Les violences actuelles, relayées par les médias, et les propos qui circulent sur les réseaux sociaux rendent, peut-être, de manière encore plus urgente, la nécessité de repenser le rapport à l’altérité dans notre modèle Républicain.

L’affaire « des foulards de Creil » en 1989 constituait déjà un signal. Ernest Chénière, principal du collège de Creil, dans son souhait de protéger la laïcité, avait refusé l’entrée de deux jeunes élèves voilées dans son établissement. Par respect de la stricte application de la laïcité qui permet à tout individu, non-fonctionnaire d’État, de vivre sa diversité culturelle et cultuelle, en tout lieu, la République lui a donné tort…

Pourtant en 2004, c’est dans la confrontation que la République a fait évoluer la loi sur la laïcité, en interdisant aux élèves de porter un signe religieux au sein des établissements scolaires. Depuis, on a formé des experts, mais les questions demeurent.

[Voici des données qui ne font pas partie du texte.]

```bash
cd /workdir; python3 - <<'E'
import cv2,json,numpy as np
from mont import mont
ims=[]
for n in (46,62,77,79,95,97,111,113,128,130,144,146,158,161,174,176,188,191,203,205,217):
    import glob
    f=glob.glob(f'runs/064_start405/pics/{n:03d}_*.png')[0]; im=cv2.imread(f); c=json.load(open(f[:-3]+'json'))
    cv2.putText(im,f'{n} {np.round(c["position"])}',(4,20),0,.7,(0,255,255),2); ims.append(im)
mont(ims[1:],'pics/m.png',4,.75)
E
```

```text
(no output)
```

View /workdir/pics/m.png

Plus de trente ans plus tard, vivons-nous une guerre ?

Une guerre de religions ?

Une guerre de civilisations ?

Récemment, le père Michel Viot, du diocèse de Blois, s’exprimait sur un plateau de CNEWS : « Je suis un enfant de l’école publique.  Mon père était instituteur laïque. Il était même franc-maçon, socialiste. J’ai été éduqué dans l’école publique de la laïcité. Il n’y avait pas de communautarisme parce que la laïcité c’était une neutralité bienveillante, apaisée. Ce n’est plus le cas aujourd’hui (…). Cela prend du temps d’éduquer et en ce moment il y a le feu à la maison. Donc on ne va pas rajouter du feu. Il faut être raisonnable ».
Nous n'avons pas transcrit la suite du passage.